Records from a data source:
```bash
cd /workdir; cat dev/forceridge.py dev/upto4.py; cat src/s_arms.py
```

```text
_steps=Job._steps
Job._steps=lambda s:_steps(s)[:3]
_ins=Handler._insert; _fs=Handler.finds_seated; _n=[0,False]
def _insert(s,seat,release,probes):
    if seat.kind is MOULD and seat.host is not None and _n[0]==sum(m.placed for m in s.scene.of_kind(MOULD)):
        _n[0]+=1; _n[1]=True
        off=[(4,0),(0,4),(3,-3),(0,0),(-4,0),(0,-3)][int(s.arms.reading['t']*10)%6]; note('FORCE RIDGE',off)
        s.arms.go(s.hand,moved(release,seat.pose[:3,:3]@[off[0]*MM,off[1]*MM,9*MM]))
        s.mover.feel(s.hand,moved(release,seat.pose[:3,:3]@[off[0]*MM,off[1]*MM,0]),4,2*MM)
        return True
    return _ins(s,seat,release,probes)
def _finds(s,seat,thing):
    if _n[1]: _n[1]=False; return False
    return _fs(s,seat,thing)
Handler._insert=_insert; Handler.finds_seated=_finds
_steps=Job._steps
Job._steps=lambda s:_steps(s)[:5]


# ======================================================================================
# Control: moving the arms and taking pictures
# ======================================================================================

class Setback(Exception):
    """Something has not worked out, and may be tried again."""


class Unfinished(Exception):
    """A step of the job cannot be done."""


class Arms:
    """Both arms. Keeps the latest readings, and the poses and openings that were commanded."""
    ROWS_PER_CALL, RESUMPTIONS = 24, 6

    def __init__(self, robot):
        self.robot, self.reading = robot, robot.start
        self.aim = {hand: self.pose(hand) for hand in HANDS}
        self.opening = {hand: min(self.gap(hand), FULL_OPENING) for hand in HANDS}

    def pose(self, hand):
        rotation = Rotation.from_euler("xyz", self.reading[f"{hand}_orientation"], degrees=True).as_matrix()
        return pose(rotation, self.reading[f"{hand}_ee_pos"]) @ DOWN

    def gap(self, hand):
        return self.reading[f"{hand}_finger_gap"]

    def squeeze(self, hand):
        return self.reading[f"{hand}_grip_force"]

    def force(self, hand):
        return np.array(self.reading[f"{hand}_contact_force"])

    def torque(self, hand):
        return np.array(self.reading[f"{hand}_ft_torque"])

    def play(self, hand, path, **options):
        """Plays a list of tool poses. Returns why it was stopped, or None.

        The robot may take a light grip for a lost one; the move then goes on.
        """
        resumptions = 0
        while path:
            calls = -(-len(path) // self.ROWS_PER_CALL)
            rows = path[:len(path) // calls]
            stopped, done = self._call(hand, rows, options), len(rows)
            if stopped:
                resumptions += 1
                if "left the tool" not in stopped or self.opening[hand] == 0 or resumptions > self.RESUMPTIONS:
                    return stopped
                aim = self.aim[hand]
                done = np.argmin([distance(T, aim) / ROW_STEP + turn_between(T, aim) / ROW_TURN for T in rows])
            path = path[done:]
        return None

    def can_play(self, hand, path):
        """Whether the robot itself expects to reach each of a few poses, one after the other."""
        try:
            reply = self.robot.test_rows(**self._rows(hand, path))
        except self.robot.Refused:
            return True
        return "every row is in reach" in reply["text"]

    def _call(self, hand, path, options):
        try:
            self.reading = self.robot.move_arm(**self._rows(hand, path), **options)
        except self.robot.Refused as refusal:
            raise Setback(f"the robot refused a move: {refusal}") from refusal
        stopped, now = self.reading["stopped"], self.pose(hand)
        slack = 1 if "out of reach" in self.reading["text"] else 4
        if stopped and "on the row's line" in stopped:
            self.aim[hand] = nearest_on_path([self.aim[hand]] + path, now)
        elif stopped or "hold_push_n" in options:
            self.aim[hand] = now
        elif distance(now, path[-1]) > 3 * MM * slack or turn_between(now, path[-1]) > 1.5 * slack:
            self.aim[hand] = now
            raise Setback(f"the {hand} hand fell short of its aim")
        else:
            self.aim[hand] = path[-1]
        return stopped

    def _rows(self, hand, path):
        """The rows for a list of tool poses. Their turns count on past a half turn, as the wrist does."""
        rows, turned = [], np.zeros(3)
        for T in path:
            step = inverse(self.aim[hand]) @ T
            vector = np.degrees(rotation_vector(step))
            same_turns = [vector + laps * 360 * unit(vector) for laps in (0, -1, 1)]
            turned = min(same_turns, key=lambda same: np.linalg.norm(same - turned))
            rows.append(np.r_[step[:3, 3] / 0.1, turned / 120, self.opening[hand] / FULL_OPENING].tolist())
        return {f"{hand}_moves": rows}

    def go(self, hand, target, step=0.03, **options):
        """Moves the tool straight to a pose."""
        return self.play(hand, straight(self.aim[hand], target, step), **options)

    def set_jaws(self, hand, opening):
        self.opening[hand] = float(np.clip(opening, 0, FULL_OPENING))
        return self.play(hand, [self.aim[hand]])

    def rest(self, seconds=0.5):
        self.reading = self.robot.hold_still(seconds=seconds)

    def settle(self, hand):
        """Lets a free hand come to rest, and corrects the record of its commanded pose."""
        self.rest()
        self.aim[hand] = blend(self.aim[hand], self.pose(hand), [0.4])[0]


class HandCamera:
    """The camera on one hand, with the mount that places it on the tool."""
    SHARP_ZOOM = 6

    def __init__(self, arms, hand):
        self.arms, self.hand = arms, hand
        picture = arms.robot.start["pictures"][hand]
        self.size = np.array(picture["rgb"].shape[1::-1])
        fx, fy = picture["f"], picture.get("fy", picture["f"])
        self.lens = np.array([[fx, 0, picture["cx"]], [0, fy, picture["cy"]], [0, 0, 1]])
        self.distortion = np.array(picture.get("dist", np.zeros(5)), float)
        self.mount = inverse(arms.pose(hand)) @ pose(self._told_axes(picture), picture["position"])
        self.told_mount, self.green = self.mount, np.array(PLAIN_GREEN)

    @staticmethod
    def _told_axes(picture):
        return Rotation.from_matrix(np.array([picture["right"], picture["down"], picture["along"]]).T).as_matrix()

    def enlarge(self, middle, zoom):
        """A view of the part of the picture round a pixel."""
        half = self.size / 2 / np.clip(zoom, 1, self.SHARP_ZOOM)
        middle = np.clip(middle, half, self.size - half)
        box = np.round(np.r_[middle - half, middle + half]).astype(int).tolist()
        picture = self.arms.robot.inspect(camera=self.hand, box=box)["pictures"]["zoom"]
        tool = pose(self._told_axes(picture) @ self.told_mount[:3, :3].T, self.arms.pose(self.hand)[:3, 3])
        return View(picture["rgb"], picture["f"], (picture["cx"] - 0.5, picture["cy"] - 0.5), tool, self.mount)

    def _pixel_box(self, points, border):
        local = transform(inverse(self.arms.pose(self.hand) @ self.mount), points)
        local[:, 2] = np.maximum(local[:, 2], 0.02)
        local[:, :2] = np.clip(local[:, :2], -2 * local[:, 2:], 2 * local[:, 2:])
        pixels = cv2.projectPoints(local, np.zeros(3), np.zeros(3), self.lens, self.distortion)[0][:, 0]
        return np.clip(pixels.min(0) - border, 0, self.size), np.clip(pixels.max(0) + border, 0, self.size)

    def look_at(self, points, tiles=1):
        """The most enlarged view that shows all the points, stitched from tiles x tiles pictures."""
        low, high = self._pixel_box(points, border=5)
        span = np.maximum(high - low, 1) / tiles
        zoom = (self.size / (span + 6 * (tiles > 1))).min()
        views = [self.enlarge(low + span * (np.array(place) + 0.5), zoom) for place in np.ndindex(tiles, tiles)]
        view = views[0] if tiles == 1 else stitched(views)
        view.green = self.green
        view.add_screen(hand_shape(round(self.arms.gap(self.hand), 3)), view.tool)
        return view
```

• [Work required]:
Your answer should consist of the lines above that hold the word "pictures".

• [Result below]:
# Control: moving the arms and taking pictures
        picture = arms.robot.start["pictures"][hand]
        picture = self.arms.robot.inspect(camera=self.hand, box=box)["pictures"]["zoom"]
        """The most enlarged view that shows all the points, stitched from tiles x tiles pictures."""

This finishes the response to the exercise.